Me arrastraron por un pasillo austero e impersonal. El aire se enfriaba a cada paso. Luego, una pesada puerta de metal. Se abrió con un estruendo, revelando un espacio cavernoso y helado. Un congelador industrial.
Me empujaron adentro. El frío me golpeó como un puñetazo, robándome el aliento. Mis dientes comenzaron a castañetear incontrolablemente. Las heridas en mi cuerpo, ya en carne viva, ahora se sentían como si se estuvieran congelando. Me derrumbé en el suelo helado, mi cuerpo convulsionando por los escalofríos.
La puerta se cerró con un estruendo, sumiéndome en la oscuridad. El frío era insoportable, filtrándose en mis huesos, una tortura más insidiosa que cualquier herida física. Mi hemorragia interna, ya severa, protestó violentamente. Podía sentir el calor de mi propia sangre empapando mi ropa, un marcado contraste con el frío entumecedor. Mis fuerzas se desvanecían. Me estaba muriendo. Aquí. En un congelador. Por un tazón de sopa de pollo.
Un grito primario salió de mi garganta, crudo y desesperado. "¡Gregorio! ¡Por favor! ¡Cocinaré! ¡Cocinaré cualquier cosa! ¡Solo déjame salir!". Mi voz era ronca, las lágrimas corrían por mi rostro, congelándose en mis mejillas. Golpeé la puerta de metal, mis débiles puños apenas haciendo mella. "¡Por favor!".
La puerta finalmente se abrió con un crujido. Dos pares de manos, todavía ásperas, me sacaron. Mi cuerpo estaba entumecido, mis labios azules. Me tambaleé hacia la cocina, un fantasma de mí misma, temblando violentamente.
La cocina estaba brillantemente iluminada, un marcado contraste con la oscuridad helada que acababa de soportar. Mis manos, todavía temblorosas, torpemente manejaban los ingredientes.

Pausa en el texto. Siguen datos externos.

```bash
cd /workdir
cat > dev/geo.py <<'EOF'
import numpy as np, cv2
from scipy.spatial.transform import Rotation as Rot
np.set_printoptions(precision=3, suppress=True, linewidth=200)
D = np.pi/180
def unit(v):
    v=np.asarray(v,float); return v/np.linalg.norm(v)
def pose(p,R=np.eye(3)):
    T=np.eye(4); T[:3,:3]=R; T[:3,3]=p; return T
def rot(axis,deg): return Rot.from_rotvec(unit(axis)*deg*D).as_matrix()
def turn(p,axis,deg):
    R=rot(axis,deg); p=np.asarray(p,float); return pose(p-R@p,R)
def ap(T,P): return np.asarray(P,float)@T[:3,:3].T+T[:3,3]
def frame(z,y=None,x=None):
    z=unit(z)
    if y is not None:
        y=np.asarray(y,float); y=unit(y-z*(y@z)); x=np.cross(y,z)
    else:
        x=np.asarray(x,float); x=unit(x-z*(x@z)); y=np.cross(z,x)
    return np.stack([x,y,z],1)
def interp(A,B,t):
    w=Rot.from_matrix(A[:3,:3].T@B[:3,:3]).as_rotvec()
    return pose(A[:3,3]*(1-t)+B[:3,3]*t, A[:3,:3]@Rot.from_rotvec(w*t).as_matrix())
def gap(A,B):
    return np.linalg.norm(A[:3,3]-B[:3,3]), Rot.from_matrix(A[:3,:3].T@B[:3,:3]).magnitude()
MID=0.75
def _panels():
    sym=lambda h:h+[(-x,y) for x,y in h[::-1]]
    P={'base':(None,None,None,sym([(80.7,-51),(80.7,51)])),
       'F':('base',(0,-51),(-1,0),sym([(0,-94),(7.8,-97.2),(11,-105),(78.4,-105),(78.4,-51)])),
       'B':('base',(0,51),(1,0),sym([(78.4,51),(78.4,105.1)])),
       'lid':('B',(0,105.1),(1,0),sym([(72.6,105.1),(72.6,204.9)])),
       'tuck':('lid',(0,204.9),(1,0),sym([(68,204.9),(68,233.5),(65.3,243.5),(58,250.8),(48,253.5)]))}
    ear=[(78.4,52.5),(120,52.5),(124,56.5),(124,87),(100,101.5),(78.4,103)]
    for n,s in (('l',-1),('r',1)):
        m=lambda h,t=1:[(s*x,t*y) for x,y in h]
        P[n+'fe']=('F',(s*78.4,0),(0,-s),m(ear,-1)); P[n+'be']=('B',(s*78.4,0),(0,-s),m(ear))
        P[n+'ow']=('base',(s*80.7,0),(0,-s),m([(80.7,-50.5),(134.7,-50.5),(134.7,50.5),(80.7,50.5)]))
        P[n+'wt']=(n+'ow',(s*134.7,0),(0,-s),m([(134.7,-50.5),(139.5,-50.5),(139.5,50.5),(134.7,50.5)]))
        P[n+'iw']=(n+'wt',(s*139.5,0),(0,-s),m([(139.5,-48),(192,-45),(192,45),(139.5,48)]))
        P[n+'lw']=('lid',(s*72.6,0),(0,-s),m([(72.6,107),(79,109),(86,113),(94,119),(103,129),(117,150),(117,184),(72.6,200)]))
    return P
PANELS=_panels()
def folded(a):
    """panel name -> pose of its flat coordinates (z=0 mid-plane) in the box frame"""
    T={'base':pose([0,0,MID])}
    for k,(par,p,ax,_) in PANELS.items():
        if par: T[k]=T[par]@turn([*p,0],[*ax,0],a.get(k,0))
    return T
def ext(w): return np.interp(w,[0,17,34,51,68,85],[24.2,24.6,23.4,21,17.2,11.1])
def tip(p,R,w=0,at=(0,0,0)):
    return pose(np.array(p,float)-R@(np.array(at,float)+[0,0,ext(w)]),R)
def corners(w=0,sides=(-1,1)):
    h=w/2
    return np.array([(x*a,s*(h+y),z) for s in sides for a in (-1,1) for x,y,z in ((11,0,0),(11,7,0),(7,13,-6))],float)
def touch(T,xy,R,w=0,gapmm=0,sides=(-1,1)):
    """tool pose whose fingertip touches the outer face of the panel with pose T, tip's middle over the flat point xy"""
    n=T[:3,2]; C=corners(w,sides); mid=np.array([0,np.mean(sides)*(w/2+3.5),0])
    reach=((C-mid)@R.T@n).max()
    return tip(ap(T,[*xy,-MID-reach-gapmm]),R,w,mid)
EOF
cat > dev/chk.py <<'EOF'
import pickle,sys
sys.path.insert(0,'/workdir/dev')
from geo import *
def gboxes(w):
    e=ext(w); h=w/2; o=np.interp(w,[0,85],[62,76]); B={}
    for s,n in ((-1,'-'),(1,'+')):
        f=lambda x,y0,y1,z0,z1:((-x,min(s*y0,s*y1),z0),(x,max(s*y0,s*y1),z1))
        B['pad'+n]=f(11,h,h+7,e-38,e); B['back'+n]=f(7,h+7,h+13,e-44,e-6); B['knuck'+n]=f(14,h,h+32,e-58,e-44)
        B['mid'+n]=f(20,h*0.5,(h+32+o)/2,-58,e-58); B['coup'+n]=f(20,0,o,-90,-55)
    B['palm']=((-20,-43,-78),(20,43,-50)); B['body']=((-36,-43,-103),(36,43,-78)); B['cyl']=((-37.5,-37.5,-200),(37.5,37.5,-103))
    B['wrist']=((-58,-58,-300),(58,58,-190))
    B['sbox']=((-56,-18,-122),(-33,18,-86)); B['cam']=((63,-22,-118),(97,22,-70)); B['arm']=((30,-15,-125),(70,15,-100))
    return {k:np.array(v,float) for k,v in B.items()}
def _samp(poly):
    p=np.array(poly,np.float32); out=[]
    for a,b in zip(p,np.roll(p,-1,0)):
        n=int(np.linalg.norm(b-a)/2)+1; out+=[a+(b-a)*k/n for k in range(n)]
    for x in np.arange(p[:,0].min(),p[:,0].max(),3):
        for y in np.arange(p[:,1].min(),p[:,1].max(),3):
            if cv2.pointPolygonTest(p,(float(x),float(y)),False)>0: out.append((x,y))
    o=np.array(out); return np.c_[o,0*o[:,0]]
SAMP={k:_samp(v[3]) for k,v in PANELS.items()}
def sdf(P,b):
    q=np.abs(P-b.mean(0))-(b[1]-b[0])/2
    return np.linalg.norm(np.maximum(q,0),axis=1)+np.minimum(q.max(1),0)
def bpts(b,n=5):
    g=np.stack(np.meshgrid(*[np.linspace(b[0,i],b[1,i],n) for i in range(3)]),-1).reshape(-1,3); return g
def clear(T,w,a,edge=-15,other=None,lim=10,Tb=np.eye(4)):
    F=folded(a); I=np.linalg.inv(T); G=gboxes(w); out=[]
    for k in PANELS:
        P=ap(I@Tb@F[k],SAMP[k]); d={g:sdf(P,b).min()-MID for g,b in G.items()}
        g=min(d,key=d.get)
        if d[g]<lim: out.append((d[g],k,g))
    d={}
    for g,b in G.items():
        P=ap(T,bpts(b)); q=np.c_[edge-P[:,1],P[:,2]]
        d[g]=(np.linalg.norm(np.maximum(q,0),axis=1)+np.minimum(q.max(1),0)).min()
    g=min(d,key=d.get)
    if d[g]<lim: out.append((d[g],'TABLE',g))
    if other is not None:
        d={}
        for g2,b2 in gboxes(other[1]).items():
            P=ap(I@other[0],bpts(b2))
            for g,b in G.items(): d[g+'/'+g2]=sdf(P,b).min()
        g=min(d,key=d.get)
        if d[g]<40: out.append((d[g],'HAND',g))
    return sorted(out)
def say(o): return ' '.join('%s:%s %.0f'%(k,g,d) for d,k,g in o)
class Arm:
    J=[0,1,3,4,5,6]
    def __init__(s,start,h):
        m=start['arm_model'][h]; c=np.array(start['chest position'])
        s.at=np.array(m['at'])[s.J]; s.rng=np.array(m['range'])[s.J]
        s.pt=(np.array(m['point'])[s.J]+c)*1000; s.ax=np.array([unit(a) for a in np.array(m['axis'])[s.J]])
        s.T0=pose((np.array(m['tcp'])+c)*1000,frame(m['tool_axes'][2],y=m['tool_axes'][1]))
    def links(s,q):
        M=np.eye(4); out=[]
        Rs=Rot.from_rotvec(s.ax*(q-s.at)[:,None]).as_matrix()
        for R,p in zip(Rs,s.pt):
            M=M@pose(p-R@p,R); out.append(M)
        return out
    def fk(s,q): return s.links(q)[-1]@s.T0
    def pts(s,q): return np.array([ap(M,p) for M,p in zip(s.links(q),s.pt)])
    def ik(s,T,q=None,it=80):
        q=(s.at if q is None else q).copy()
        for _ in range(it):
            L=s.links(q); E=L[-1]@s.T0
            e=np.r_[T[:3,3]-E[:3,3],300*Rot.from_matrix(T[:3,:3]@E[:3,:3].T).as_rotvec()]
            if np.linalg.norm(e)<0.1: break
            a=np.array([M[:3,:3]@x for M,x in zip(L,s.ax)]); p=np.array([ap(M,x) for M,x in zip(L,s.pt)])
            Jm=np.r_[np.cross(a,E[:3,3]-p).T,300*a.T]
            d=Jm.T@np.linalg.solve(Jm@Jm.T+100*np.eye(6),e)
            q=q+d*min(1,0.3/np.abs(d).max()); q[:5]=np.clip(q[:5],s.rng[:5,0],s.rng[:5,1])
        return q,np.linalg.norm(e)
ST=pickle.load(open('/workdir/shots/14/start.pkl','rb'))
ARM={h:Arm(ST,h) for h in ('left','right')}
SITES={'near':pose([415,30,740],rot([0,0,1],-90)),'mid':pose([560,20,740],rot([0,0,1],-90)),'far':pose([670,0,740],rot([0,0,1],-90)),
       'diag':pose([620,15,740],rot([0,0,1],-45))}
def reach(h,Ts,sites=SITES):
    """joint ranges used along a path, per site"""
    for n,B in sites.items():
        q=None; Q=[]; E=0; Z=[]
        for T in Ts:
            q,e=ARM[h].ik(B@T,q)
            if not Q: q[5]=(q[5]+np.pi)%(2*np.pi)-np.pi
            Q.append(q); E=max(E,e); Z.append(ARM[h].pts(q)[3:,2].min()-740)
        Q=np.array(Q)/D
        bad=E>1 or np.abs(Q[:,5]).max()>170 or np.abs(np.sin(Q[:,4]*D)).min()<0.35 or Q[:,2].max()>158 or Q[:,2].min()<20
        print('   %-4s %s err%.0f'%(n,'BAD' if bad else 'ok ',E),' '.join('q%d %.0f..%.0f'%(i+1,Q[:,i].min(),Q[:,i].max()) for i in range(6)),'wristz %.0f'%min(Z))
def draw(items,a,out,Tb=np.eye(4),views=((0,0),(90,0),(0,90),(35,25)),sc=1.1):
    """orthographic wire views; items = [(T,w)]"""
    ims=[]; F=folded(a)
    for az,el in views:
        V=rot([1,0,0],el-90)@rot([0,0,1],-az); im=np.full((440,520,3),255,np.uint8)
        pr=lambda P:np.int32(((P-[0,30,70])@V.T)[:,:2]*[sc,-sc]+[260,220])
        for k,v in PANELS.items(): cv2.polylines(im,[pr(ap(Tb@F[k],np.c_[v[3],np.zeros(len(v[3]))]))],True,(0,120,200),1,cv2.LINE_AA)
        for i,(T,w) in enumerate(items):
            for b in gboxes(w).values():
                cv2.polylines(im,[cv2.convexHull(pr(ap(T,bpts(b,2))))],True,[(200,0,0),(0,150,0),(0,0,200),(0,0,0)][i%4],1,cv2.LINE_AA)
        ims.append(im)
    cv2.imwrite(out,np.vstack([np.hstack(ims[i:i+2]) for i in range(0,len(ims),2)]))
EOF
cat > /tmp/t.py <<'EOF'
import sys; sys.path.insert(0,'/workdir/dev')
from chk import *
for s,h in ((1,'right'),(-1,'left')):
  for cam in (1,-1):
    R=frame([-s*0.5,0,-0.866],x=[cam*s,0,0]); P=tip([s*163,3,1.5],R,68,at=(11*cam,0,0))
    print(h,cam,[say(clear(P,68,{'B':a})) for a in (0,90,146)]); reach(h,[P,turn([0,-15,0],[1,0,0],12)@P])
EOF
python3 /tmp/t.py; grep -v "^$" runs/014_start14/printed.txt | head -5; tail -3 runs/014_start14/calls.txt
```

Me movía como un robot, cortando verduras mecánicamente, revolviendo la olla. Cada movimiento era un tormento fresco. El aroma de la sopa de pollo, una vez un símbolo de consuelo, ahora apestaba a mi total degradación.
Cuando la sopa finalmente estuvo lista, llevé el tazón humeante a la habitación de Kennedy. Gregorio todavía estaba allí, mirándola con esa misma mirada tierna. Apenas miró la sopa.
"Bien", dijo, con voz cortante. Asintió a los guardaespaldas. "Llévenla de vuelta a cirugía. Reanuden el procedimiento".
Mi mente apenas registró sus palabras. De vuelta a cirugía. El pensamiento era un eco distante. Me empujaron a otra camilla, el metal frío familiar contra mi piel magullada. Mis ojos se cerraron.
Una sola lágrima, caliente y desafiante, escapó de mi ojo, trazando un camino por mi mejilla fría. Fue la última lágrima que derramaría por Gregorio Henson. Mi corazón, lo que quedaba de él, se endureció hasta convertirse en un escudo impenetrable. No más. Había terminado. Este era el final. Finalmente lo había logrado. Había matado a la mujer que yo era, a la mujer que lo amaba.